As long as you understand the scaffolding and its implications, I think this is fine. Using AI for scaffolding has been the key thing for me. If I have some obscure idea I want to build up using Django, I braindump to the model what I want to build, and it spits out models, and what not.

Course, then there's lovable, which spits out the front-end I describe, which it is very impressively good at. I just want a starting point, then I get going, if I get stuck I'll ask clarifying questions. For side projects where I have limited time, LLMs are perfect for me.

Lerc|7 months ago

I don't get this with boilerplate. To me boilerplate code is the code that you have to write to satisfy some predefined conditions that has little to do with the semantics of the code I am actually writing. I'm fine with AI writing this stuff for me if it does it reliably, or if the scale is small enough that I can easily spot and fix the errors. I don't see that aspect of coding to be much more than typing.

On the other hand I do a lot more fundamental coding than the median. I do quite a few game jams, and I am frequently the only one in the room who is not using a game engine.

Doing things like this I have written so many GUI toolkits from scratch now that It's easy enough for me to make something anew in the middle of a jam.

For example https://nws92.itch.io/dodgy-rocket In my experience it would have been much harder to figure out how to style scrollbars to be transparent with in-theme markings using an existing toolkit than writing a toolkit from scratch. This of course changes as soon as you need a text entry field. I have made those as well, but they are subtle and quick to anger.

I do physics engines the same way, predominantly 2d, (I did a 3d physics game in a jam once but it has since departed to the Flash afterlife). They are one of those things that seem magical until you've done it a few times, then seem remarkably simple. I believe John Carmack experienced that with writing 3d engines where he once mentioned quickly writing several engines from scratch to test out some speculative ideas.

I'm not sure if AI presents an inhibiter here any more than using an engine or a framework. They both put some distance between the programmer and the result, and as a consequence the programmer starts thinking in terms of the interface through which they communicate instead of how the result is achieved.

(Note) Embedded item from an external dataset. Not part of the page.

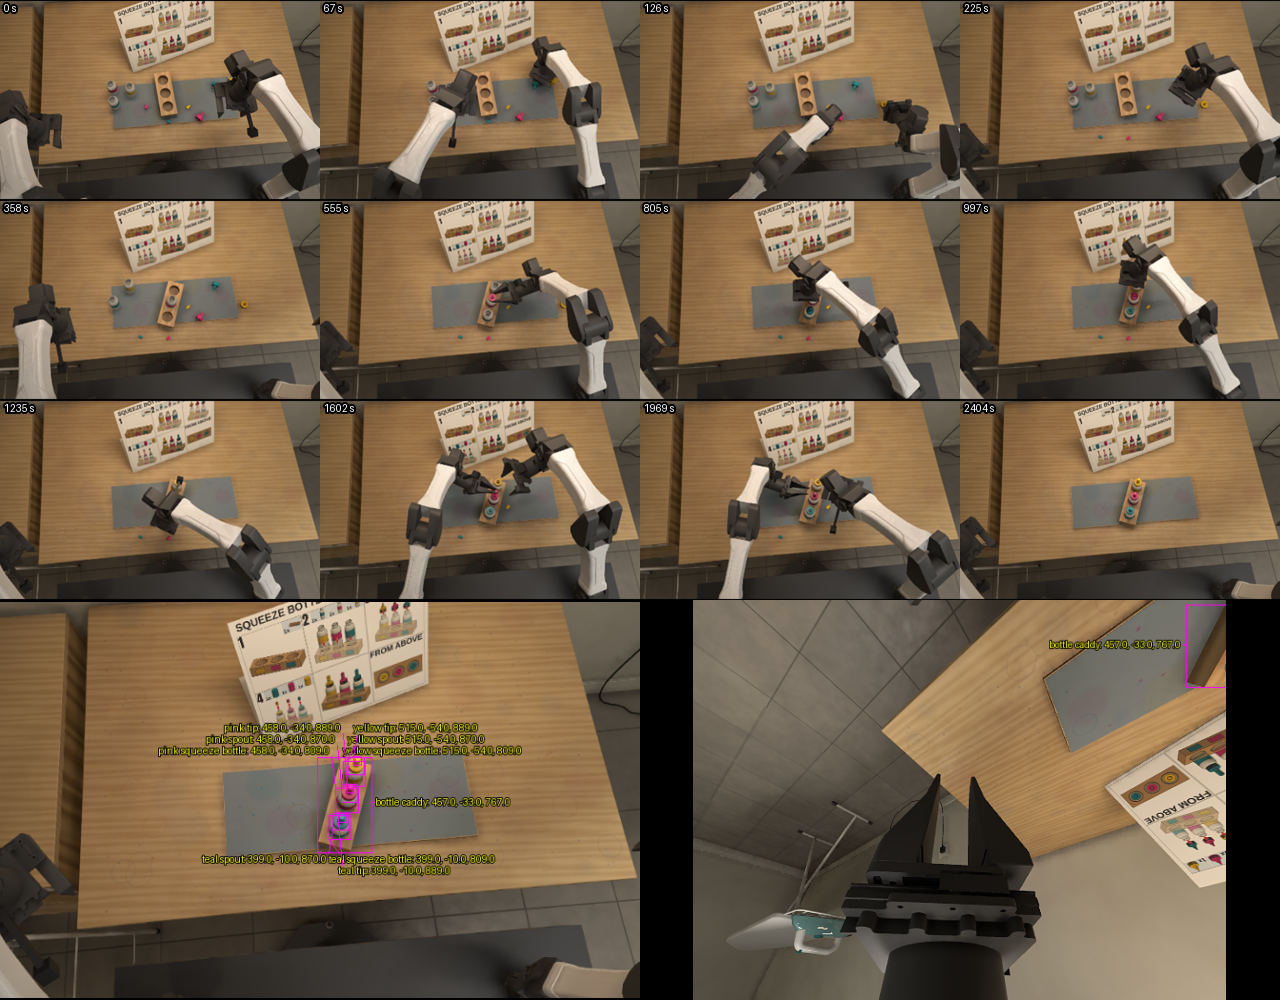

On the other hand I am currently using AI to help me write a DMA chaining process. I initially got the AI to write the entire thing. The final code will use none of that emitted output, but it was sufficient for me to see what actually needed to be done. I'm not sure if I could have done this on my own, AI certainly couldn't have done it on it's own. Now that I have (almost (I hope)) done it once in collaboration with AI, I think I could now write it from scratch myself should I need to do it again.

I think AI, Game Engines, and Frameworks all work against you if you are trying to do something abnormal. I'm a little amazed that Monument Valley got made using an engine. I feel like they must have fought the geometry all the way.